Rahsya Karunasankara.
Remaja laki-laki enam belas tahun yang memiliki segudang prestasi dan bakatnya. Memiliki otak yang cerdas dan pesona yang berkarisma membuat siapa saja takluk hanya dengan kedipan matanya.
Mungkin siapa saja akan menilainya sempurna, namun dibalik itu semu. Ia memiliki sebuah kenyataan pahit yang tak akan pernah berubah dalam kehidupannya.
Buta warna.
Penyakit genetik yang diturunkan dari Opa yang merupakan orang tua dari sang Bunda. Selain itu, tepat dihari ulang tahunnya yang ke enam belas tahun ia divonis oleh seorang dokter yang mengatakan jika ada sel kanker yang hidup di otaknya.
Dan hari ini, adalah tepat dua Minggu setelah adanya vonis tersebut. Saat itu, ketika ia diberi tahu oleh sang Bunda tentang keadaannya ia hanya tersenyum getir.
"Kanker ya, di otak aku. Sakitnya kayak shalat jama'ah ya, harus lebih dari satu".
Lantas Bunda hanya mampu membawa tubuh putra bungsunya ke dalam dekapan hangatnya.
Namun Rahsya bukanlah seorang remaja yang mudah menyerah begitu saja.
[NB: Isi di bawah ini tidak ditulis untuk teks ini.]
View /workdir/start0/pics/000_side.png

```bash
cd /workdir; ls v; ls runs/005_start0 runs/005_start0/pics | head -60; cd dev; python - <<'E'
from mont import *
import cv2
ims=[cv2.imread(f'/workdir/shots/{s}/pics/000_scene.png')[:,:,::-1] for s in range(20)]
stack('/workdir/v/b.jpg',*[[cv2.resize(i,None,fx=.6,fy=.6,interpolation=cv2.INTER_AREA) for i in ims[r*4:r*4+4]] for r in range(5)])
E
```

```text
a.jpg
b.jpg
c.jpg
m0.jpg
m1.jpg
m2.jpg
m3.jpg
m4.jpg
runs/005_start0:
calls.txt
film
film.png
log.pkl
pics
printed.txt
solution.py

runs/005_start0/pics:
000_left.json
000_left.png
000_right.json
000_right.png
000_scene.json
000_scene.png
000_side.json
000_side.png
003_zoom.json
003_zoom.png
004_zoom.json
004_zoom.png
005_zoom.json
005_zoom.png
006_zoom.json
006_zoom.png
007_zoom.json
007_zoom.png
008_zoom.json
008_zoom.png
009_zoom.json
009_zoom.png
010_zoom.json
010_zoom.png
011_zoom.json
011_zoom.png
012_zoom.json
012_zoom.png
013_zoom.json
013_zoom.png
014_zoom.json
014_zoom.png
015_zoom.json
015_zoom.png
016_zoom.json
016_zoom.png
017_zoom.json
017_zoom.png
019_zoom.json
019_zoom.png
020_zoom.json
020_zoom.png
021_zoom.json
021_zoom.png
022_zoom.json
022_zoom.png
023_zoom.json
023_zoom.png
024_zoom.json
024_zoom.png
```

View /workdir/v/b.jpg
Ia hanya ingin tetap bertahan demi Bunda, Ayah dan demi Al. Kakak satu-satunya yang ia punya.
Alvaro Karunasankara.
Remaja delapan belas tahun yang merupakan kakak kandung Rahsya dan anak sulung keluarga Karunasankara. Seorang kakak yang sangat menyayangi adeknya.
Bahkan ketika ia berumur tujuh tahun saat adeknya divonis tidak akan bisa melihat warna selain putih, hitam, dan abu-abu. Al merasa sangat terpukul dengan kenyataan itu.
"Gini aja pak Dokter, matanya Adek dipindah ke Al, terus nanti mata Al buat adek aja. Biar kalo ada pelajaran mewarnai, lukisan adek jadi bagus. Gak jelek kayak kemarin".
Ucapan polos tersebut keluar dari mulut Al kecil, lantas ketika pra dewasa itu hanya diam kemudian Bunda langsung membawa tubuh kecil Al ke dalam pelukannya.
Tidak ada yang mengerti seberapa besar rasa sayang seorang Kakak pada adeknya itu.